No dia 1º de julho de 2015, um operário da Volkswagen na Alemanha foi morto por um robô que ajudava a montar. No dia 8 daquele mês, a movimentada Bolsa de Nova York parou por mais de três horas por um problema técnico sem explicação. No dia seguinte, o governo dos EUA anunciou que hackers roubaram de seu banco os dados de 21,5 milhões de pessoas.

Não há aparente correlação entre os incidentes. Mas, em um mundo viciado em algoritmos, essa pequena lista mostra quão iminente é a premissa de "Mr. Robot", drama sobre um hacker envolvido em uma conspiração para arrasar a economia global que o canal americano USA estreou nos EUA.

Como parte da estratégia de promoção, o episódio piloto havia sido divulgado no festival SXSW, em março, e na internet no final de maio. Atraiu tamanha atenção que garantiu o contrato da segunda temporada antes de a primeira chegar à TV.

O feito se torna maior porque Sam Esmail, o egípcio de 37 anos que concebeu a série, nunca tivera um contrato anterior na TV. "Mr. Robot" é um bom thriller de ficção científica, que ganha outra dimensão graças ao forte estofo social (estamos no terceiro episódio, mas a premissa e o ritmo não dão sinal de que vão arrefecer).

Esmail, que voltou para visitar sua terra natal logo após a Primavera Árabe (2010-11) e gosta de falar sobre política em entrevistas, soube dar voz –na altura certa– à geração do "Occupy Wall Street".

Para balizar o idealismo e dar-lhe ar mais maduro, misturou às críticas a governos e corporações um olhar corrosivo sobre a bolha de individualismos e autopromoção que as redes sociais na internet criaram. O monólogo do protagonista sobre aparências e solidão no primeiro episódio é tão pungente que ecoa outro texto definitivo de sua geração, o de "Trainspotting" (1996).

A matriz é a mesma: a impossibilidade de se fazer escolhas diante do que a sociedade demanda. Se em "Trainspotting" o problema era o consumo, em "Mr. Robot" são as personas sociais que criamos. O herói, Elliot (o também egípcio-americano Rami Malek), é um jovem engenheiro de segurança cibernética que sofre de ansiedade social e cujo hobby é hackear a vida alheia.
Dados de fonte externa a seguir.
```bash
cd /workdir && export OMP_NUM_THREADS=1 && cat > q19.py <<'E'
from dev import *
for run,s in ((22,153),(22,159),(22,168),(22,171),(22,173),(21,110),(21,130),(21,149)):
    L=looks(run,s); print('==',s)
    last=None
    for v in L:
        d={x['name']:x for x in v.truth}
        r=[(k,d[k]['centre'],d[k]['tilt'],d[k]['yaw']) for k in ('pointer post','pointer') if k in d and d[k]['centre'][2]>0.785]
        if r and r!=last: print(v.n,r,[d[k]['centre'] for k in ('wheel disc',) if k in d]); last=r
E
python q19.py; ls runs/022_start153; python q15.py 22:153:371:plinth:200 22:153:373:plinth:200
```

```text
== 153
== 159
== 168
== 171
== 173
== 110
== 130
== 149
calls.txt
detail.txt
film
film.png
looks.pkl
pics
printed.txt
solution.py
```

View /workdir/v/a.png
Cínico no último grau, ele forma sua concepção dos outros apenas com as informações que divulgam nas redes sociais –não aquelas pensadas para emitir felicidade, mas as que escapam nas entrelinhas e comentários, quase sempre refletindo vazios. Em uma boa sacada, o roteiro usa o Facebook como vilão e ferramenta para contar a história.

A vida de Elliot segue uma rotina tão bem demarcada que até para se drogar ele cria limites controlados. Até o dia em que é abordado pelo Mr. Robot do título (o ex-galã Christian Slater), o líder anarquista de uma organização de hackers subterrânea que, obviamente, tem um plano maior para a humanidade.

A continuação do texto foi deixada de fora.